Depuis 2022, Arnault se rapproche du mouvement de celui qui incarne selon lui “l’espoir à gauche”, Jean-Luc Mélenchon. En octobre 2023, il participe à un colloque sur l’extrême droite à l’Institut La Boétie, le cercle de réflexion de LFI. La Jeune Garde s’affiche, aussi, en compagnie de Rima Hassan, future eurodéputée connue pour ses positions polémiques sur le conflit israélo-palestinien. Le 27 juin, huit membres de sa branche parisienne ont été mis en examen et placés sous contrôle judiciaire pour “violences en réunion ayant entraîné une incapacité supérieure à huit jours dans un moyen de transport collectif de voyageurs en raison de la race, de l’ethnie, de la nation ou de la religion” en marge d’un meeting de la politicienne, un mois plutôt. L’enquête est toujours en cours. La Jeune Garde nie tout antisémitisme. Arnault, de son côté, attend que “l’affaire se dégonfle” et appelle “à lutter contre l’antisémitisme, présent dans notre société, y compris à gauche, ainsi que contre l’islamophobie”. “J’ai été tenu à l’écart de cette histoire, dit-il. J’étais en campagne.”

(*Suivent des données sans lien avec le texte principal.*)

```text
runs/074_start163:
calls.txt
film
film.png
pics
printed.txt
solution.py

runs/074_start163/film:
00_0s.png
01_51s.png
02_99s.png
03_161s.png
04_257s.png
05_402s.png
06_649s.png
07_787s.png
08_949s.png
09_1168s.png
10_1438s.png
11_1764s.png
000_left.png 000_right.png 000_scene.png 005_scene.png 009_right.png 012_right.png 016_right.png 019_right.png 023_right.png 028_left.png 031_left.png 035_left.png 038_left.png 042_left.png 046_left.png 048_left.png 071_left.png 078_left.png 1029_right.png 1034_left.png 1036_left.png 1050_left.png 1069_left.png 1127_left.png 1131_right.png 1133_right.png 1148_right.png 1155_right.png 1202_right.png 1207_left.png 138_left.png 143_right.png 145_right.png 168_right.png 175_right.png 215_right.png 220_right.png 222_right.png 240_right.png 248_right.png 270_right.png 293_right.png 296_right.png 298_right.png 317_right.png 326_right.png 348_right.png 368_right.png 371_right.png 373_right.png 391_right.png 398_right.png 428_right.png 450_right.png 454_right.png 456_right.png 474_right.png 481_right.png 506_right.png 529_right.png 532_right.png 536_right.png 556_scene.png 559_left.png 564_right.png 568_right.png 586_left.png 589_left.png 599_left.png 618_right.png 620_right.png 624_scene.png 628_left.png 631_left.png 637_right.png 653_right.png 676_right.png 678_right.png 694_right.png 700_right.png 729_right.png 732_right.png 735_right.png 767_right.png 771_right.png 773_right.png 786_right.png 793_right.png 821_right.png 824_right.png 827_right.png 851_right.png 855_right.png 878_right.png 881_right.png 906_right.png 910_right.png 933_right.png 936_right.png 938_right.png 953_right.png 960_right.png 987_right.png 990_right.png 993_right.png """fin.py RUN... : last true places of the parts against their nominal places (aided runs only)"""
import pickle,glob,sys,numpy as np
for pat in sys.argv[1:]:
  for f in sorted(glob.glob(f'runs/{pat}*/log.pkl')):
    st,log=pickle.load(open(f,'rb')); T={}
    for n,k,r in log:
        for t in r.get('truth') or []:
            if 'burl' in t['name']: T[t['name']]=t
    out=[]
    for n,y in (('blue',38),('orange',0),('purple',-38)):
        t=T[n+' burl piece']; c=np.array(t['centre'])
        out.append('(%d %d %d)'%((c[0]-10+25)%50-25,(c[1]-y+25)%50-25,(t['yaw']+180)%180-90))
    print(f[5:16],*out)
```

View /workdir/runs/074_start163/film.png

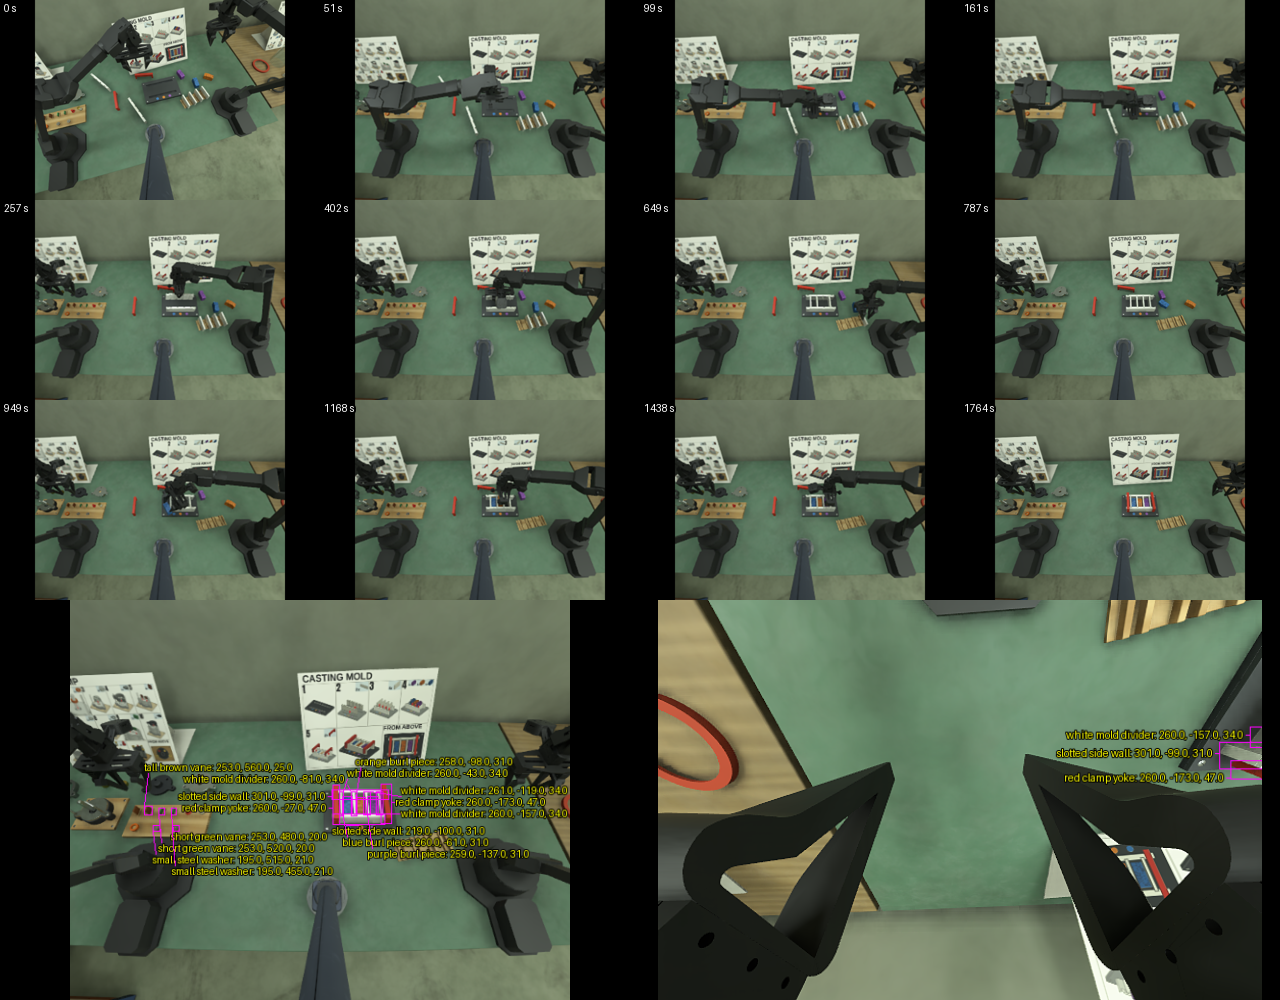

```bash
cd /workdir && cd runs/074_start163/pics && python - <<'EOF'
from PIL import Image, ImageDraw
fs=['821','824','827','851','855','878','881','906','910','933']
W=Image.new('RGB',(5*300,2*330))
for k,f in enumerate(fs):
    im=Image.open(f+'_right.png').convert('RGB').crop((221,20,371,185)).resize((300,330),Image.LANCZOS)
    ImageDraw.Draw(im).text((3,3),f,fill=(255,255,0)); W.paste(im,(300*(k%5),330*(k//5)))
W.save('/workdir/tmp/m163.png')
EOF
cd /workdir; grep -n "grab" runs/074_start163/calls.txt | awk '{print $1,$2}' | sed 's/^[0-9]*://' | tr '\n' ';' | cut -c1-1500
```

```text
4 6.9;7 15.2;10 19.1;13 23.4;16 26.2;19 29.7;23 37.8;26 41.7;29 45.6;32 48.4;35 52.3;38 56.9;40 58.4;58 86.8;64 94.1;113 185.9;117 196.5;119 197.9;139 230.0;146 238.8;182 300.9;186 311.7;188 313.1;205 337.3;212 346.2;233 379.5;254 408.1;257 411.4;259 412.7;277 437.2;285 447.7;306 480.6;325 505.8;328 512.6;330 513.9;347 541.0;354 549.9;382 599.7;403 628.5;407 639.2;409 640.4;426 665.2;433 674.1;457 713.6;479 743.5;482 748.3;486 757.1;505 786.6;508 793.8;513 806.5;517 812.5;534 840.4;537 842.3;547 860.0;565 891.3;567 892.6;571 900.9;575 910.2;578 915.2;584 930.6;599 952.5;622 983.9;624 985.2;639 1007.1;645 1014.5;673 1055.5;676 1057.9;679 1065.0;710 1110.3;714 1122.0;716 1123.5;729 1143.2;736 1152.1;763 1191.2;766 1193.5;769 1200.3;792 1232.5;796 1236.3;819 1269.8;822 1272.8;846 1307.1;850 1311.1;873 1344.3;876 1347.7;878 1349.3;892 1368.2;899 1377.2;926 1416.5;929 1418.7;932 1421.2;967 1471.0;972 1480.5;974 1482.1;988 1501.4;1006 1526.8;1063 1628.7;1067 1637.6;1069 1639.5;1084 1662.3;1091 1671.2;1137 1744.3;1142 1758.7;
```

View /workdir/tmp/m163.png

“Enorme machine” de campagne

A Avignon, où il ne disposait d’aucune attache avant d’être candidat en juin 2024, la mécanique Arnault impressionne. “Raphaël Arnault est arrivé avec une énorme machine : des mailings à n’en plus finir, des militants de LFI et de la Jeune Garde venus des quatre coins de la France pour tracter et faire du porte-à-porte. On ne pouvait pas lutter”, soupire Philippe Pascal, candidat dissident de LFI, regrettant par ailleurs “l’agressivité” de certains à l’égard de sa propre équipe.

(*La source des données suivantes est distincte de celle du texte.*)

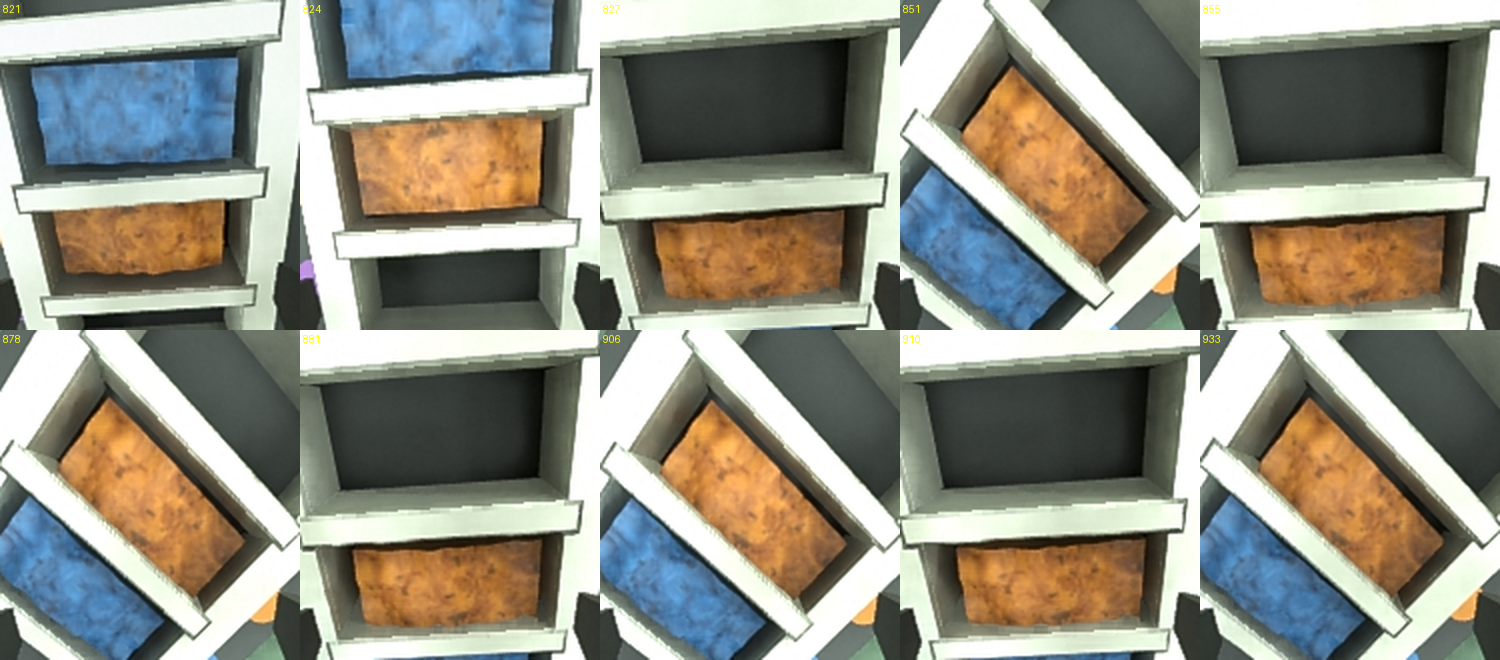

Arrivé troisième au premier tour, il a pourtant immédiatement soutenu Arnault. “Il fallait battre le RN, explique-t-il. C’est un type intelligent. Quand on est intelligent, on ne reste pas sur la radicalité de ses jeunes années.” A l’Assemblée, le néodéputé promet pour l’instant de ne pas faire d’éclats. Assistant d’éducation à la ville, il entend siéger au sein de la commission éducation et culture. “Elle touche aux questions de jeunesse, de sport et de médias qu’il faut porter face aux députés du RN”, explique-t-il. Après la rue et les urnes, l’antifascisme… à l’Assemblée nationale.